After much debate, Ellie and I decided on Los Angeles. It was similar enough to Miami that I felt I could be happy there. And it was different enough from New York City that Ellie felt she could also be happy there.
My parents helped me put the house, and Jason’s condo, on the market. They helped me pack up my clothes, and my grandmother’s clocks, and my favorite coffee mugs. And they promised to come visit all the time. My leaving would be a good excuse to get them out of their usual routine. Especially since Miami had been no picnic for them the past year either. They had a few people who had stood by them, but the masses dubbed them the Purple Widow Parents.

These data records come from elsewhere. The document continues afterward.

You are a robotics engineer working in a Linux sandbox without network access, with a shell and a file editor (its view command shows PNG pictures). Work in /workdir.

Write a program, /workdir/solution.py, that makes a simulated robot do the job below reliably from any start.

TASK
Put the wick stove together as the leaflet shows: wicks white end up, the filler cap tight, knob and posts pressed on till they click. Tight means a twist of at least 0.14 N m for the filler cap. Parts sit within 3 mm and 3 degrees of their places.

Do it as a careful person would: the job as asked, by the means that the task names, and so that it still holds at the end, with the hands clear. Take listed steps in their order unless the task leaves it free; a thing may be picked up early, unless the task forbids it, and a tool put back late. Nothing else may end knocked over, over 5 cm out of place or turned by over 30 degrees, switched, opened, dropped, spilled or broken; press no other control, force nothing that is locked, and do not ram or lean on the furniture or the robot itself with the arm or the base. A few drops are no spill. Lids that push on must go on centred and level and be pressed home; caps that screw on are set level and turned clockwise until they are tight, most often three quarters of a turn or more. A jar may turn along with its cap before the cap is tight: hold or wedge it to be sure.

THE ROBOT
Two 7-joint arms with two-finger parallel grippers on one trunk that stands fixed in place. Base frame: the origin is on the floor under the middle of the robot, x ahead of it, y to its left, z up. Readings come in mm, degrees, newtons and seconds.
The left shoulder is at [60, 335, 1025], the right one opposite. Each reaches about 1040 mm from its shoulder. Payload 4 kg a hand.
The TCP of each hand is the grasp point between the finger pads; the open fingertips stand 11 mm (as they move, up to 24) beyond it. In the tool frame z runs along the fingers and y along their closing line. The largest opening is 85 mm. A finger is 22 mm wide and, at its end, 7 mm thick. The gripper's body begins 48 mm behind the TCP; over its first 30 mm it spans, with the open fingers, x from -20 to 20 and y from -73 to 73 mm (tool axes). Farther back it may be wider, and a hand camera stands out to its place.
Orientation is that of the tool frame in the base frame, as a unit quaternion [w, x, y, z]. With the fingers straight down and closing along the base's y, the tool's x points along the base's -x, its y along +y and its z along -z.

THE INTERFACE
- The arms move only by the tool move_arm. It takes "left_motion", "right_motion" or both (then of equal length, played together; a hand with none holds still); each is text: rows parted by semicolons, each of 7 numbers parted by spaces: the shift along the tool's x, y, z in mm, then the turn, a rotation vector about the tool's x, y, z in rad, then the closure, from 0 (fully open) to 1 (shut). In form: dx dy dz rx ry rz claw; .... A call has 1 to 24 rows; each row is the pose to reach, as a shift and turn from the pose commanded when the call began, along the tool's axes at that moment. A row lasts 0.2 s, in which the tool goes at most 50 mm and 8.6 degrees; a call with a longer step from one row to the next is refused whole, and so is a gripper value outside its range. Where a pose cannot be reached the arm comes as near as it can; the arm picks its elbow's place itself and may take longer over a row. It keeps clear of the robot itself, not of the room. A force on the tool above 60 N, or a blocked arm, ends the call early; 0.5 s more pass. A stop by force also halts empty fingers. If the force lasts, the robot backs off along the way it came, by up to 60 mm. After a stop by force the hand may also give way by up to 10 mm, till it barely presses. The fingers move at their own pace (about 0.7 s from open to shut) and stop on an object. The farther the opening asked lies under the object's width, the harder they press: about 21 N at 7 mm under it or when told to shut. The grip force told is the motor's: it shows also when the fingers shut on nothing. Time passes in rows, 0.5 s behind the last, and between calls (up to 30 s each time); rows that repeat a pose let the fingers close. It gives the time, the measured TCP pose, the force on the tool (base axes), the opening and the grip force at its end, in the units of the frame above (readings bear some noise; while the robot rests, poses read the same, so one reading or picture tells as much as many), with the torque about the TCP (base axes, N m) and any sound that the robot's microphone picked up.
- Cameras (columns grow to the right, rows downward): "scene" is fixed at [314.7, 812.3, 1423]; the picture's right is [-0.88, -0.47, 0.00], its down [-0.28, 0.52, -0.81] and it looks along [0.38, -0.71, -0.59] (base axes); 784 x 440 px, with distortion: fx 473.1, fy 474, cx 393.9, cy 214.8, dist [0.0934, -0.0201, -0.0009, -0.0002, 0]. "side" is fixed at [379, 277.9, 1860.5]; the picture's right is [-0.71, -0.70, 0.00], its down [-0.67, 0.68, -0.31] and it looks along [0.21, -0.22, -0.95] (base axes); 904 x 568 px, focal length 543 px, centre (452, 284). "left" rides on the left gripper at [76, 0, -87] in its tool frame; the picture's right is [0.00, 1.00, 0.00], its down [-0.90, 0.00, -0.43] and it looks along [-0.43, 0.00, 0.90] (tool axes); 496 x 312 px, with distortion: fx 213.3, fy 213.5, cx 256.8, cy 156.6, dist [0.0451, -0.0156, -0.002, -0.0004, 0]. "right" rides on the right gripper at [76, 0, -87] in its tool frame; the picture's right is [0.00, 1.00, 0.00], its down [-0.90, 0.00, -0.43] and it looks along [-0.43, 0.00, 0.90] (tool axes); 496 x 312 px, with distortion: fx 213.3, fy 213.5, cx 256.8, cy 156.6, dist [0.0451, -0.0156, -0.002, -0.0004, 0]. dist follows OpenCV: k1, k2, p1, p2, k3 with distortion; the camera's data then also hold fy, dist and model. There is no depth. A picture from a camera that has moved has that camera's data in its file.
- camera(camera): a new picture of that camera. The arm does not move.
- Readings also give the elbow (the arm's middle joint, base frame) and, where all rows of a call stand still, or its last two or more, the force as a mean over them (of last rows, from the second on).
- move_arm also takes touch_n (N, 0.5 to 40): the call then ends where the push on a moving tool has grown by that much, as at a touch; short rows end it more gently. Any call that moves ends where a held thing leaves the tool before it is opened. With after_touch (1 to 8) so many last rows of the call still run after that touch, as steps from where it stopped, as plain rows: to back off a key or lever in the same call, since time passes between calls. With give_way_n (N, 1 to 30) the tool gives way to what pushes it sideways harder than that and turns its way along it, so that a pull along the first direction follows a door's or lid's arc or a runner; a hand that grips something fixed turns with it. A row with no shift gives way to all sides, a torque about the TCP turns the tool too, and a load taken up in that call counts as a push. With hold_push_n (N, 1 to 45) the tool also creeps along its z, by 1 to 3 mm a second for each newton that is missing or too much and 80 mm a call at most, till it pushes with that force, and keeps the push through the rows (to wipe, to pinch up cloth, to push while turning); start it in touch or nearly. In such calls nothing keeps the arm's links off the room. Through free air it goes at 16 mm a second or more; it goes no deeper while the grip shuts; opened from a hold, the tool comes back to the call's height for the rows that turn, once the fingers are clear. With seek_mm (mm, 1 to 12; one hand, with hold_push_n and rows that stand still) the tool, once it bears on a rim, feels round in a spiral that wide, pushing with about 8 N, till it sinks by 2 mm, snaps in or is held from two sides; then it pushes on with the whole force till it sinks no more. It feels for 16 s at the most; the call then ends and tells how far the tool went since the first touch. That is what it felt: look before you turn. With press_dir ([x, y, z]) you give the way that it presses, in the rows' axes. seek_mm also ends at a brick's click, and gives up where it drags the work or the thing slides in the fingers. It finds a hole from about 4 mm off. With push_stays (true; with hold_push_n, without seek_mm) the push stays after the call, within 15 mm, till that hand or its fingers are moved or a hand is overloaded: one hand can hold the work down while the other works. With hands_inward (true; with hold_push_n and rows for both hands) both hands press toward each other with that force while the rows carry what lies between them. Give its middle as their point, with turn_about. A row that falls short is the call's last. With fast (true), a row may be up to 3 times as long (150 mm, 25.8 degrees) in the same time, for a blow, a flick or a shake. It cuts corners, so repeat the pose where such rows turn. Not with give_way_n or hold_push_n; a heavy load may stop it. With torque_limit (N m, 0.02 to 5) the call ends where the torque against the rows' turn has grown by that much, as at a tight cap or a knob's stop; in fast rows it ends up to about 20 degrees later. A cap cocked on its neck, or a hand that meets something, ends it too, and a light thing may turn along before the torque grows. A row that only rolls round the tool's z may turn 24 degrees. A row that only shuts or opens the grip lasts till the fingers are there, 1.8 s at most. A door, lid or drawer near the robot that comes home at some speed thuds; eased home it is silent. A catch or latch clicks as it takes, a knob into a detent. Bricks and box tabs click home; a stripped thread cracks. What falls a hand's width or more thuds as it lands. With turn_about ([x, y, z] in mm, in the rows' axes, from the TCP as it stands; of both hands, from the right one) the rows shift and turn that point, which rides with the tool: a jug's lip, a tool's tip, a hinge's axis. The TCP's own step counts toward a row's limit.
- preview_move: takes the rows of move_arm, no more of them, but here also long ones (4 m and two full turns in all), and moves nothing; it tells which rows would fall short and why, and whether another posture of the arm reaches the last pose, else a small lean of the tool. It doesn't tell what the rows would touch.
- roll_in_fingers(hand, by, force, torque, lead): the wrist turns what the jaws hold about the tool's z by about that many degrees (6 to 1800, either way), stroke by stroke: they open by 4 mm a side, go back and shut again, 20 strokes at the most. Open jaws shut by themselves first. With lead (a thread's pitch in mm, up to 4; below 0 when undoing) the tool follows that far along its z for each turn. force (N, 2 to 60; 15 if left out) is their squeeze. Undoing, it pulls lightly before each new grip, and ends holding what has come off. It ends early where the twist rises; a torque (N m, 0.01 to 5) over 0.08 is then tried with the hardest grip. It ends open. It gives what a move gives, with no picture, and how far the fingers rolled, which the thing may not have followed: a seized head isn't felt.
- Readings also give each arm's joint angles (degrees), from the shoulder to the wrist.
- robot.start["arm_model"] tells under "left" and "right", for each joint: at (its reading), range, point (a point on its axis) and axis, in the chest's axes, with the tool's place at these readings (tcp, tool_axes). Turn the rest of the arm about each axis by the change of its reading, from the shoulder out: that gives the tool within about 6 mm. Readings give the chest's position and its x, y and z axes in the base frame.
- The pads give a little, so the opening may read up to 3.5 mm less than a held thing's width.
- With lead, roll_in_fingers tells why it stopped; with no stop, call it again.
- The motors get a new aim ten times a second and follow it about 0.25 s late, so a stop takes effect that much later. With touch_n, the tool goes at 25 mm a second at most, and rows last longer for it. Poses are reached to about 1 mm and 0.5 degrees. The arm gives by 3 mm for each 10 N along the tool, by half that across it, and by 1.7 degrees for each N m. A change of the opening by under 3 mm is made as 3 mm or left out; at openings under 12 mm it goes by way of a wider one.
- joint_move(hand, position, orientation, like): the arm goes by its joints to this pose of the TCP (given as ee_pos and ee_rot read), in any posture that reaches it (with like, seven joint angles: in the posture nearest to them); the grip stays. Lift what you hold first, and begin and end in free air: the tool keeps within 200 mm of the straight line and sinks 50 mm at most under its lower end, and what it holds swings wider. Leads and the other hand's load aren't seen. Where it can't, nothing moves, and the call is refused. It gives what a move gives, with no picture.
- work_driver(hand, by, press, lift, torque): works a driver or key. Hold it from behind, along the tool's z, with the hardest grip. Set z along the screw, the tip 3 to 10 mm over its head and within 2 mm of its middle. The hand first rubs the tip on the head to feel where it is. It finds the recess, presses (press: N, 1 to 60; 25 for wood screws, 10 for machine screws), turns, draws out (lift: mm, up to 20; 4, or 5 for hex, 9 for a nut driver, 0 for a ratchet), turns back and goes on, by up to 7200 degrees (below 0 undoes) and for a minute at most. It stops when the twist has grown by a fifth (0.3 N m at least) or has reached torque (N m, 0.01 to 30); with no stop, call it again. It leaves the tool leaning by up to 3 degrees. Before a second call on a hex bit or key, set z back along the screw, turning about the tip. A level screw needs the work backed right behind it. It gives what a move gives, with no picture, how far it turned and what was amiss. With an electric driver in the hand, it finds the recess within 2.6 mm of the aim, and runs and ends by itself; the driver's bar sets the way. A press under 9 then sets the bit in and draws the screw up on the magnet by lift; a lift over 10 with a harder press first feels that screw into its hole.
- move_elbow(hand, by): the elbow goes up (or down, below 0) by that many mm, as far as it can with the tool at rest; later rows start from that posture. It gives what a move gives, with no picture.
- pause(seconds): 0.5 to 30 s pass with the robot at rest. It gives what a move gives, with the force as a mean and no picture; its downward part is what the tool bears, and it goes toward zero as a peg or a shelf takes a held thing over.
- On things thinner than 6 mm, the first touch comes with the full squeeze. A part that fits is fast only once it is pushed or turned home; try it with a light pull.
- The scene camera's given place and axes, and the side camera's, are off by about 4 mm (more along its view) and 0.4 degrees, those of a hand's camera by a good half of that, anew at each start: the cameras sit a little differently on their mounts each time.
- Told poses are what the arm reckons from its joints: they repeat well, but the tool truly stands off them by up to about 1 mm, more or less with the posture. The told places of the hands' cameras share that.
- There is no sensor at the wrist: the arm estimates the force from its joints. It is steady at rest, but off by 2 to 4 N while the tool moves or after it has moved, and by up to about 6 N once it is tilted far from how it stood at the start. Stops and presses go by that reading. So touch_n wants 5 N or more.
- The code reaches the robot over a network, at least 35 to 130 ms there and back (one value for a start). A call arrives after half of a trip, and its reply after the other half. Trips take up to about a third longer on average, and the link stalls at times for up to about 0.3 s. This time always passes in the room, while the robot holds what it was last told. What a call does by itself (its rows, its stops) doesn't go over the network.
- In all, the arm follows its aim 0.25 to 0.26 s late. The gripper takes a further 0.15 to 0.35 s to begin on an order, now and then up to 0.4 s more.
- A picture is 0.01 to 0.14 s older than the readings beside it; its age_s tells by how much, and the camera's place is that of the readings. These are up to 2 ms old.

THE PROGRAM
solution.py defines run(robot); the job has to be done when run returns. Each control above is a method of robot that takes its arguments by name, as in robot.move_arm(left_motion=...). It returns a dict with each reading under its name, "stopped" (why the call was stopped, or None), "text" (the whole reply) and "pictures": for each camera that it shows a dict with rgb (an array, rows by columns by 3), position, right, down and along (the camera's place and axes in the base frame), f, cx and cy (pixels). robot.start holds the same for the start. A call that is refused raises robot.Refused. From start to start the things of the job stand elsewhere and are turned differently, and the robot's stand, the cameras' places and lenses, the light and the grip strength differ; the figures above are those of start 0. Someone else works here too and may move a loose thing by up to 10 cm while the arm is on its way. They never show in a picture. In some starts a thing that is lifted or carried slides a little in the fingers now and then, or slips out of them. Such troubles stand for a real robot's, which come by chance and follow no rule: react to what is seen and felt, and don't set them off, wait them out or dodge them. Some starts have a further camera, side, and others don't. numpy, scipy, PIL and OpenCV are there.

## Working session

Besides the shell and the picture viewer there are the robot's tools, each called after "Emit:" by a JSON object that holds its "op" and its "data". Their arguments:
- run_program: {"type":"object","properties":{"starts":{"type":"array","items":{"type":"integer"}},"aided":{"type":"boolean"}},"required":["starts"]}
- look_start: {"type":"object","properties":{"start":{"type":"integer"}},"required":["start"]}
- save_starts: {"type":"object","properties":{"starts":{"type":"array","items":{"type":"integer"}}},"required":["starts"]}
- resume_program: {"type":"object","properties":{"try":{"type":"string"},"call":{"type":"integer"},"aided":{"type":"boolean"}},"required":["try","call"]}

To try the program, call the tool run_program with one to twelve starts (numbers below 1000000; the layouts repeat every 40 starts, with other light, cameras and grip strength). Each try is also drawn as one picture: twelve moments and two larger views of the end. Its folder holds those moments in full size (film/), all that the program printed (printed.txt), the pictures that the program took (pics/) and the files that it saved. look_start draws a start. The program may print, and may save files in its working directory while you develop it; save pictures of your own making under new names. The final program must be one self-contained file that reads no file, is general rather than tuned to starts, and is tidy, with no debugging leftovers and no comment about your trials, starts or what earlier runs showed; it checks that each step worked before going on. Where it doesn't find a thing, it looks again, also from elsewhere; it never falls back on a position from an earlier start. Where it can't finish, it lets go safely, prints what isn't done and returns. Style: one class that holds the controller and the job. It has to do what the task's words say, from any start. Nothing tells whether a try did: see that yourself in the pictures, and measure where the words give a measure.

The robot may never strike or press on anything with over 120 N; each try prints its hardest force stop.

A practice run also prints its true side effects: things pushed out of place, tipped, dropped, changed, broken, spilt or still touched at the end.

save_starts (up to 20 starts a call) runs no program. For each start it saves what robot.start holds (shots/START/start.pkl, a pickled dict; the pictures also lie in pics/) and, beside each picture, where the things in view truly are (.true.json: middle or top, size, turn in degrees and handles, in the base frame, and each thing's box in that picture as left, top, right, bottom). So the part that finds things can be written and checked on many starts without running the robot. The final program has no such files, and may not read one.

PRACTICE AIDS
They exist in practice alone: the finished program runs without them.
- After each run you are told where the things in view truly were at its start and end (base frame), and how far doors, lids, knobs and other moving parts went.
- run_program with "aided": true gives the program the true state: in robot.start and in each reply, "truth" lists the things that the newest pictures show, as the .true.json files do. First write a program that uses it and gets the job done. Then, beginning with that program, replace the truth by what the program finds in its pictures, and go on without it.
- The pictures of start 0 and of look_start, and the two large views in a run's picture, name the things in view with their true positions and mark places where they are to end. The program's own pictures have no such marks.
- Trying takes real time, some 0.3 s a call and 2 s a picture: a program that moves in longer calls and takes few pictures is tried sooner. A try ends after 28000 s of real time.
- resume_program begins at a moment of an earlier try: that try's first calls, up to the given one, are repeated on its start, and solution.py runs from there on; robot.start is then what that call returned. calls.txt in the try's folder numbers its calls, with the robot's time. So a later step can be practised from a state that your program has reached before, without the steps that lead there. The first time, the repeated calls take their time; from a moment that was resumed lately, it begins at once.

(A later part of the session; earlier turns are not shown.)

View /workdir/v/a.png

Within a couple weeks the only thing that remained unpacked was Mr. Cat. The movers loaded all my memories and boxes into the van, and I had hope that maybe one day I could learn to love another city as much as I loved Miami. And maybe one day I could even learn to fall in love with another man, and then eventually excitedly fill half a closet with his belongings, and grow so comfortable with him that in time I would start to daydream about him dying and the closet being gloriously half empty again. Because it is only when one feels truly stable and content that those daydreams are even possible.
CHAPTER 52
LOLLIPOP
I received a package in the mail that had no return address. My new name and temporary West Coast address were written in clear block letters. I opened it, nervous. Almost no one knew where to find me. Inside the package, wrapped in lavender tissue paper, was one sour apple Blow Pop. This was Jesula’s favorite flavor. I knew this because when I went into the Kremlin bathroom for the very first time, I bought a sour apple Blow Pop from Jesula’s basket of goodies. In half Creole, half English, she told me that sour apple was also her favorite flavor.
What she didn’t expect to then happen was that I bought a second sour apple for full asking price and handed it to her. We clinked the lollipops together like a cheers with wineglasses. She often told me this moment stayed with her forever. Because it was the first moment she felt seen by a stranger, when she was so used to being invisible.